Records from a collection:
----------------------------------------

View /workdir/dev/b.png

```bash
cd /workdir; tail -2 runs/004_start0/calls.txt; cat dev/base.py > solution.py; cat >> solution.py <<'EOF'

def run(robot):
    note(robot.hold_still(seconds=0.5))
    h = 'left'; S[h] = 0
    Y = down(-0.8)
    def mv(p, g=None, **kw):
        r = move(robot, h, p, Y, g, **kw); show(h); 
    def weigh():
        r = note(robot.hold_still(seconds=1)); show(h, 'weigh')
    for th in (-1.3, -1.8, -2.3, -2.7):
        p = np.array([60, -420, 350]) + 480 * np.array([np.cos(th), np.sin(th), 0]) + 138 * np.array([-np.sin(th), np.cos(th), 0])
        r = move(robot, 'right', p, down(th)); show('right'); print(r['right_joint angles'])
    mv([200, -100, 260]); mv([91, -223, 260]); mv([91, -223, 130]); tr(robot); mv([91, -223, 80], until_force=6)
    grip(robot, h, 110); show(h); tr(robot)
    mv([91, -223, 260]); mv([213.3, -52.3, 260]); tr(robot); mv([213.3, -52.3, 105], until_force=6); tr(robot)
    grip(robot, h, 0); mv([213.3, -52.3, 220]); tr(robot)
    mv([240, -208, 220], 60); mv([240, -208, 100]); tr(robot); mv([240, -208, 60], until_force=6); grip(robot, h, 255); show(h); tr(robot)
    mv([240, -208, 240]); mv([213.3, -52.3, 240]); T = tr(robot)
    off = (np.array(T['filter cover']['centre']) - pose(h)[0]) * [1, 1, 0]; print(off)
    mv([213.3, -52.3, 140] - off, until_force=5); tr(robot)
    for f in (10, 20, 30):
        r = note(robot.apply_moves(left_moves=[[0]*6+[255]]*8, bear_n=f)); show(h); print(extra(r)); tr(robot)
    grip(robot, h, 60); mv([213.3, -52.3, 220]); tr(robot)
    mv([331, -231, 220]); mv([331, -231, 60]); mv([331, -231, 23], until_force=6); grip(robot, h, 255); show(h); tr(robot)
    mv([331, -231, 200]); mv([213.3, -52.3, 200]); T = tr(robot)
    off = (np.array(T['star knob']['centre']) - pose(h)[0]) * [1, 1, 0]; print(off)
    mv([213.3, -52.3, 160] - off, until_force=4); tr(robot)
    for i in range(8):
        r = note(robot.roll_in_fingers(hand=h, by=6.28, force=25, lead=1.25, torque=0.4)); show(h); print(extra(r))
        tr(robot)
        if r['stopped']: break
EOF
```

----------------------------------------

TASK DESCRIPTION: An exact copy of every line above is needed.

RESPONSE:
View /workdir/dev/b.png

```bash
cd /workdir; tail -2 runs/004_start0/calls.txt; cat dev/base.py > solution.py; cat >> solution.py <<'EOF'

def run(robot):
    note(robot.hold_still(seconds=0.5))
    h = 'left'; S[h] = 0
    Y = down(-0.8)
    def mv(p, g=None, **kw):
        r = move(robot, h, p, Y, g, **kw); show(h); 
    def weigh():
        r = note(robot.hold_still(seconds=1)); show(h, 'weigh')
    for th in (-1.3, -1.8, -2.3, -2.7):
        p = np.array([60, -420, 350]) + 480 * np.array([np.cos(th), np.sin(th), 0]) + 138 * np.array([-np.sin(th), np.cos(th), 0])
        r = move(robot, 'right', p, down(th)); show('right'); print(r['right_joint angles'])
    mv([200, -100, 260]); mv([91, -223, 260]); mv([91, -223, 130]); tr(robot); mv([91, -223, 80], until_force=6)
    grip(robot, h, 110); show(h); tr(robot)
    mv([91, -223, 260]); mv([213.3, -52.3, 260]); tr(robot); mv([213.3, -52.3, 105], until_force=6); tr(robot)
    grip(robot, h, 0); mv([213.3, -52.3, 220]); tr(robot)
    mv([240, -208, 220], 60); mv([240, -208, 100]); tr(robot); mv([240, -208, 60], until_force=6); grip(robot, h, 255); show(h); tr(robot)
    mv([240, -208, 240]); mv([213.3, -52.3, 240]); T = tr(robot)
    off = (np.array(T['filter cover']['centre']) - pose(h)[0]) * [1, 1, 0]; print(off)
    mv([213.3, -52.3, 140] - off, until_force=5); tr(robot)
    for f in (10, 20, 30):
        r = note(robot.apply_moves(left_moves=[[0]*6+[255]]*8, bear_n=f)); show(h); print(extra(r)); tr(robot)
    grip(robot, h, 60); mv([213.3, -52.3, 220]); tr(robot)
    mv([331, -231, 220]); mv([331, -231, 60]); mv([331, -231, 23], until_force=6); grip(robot, h, 255); show(h); tr(robot)
    mv([331, -231, 200]); mv([213.3, -52.3, 200]); T = tr(robot)
    off = (np.array(T['star knob']['centre']) - pose(h)[0]) * [1, 1, 0]; print(off)
    mv([213.3, -52.3, 160] - off, until_force=4); tr(robot)
    for i in range(8):
        r = note(robot.roll_in_fingers(hand=h, by=6.28, force=25, lead=1.25, torque=0.4)); show(h); print(extra(r))
        tr(robot)
        if r['stopped']: break
EOF
```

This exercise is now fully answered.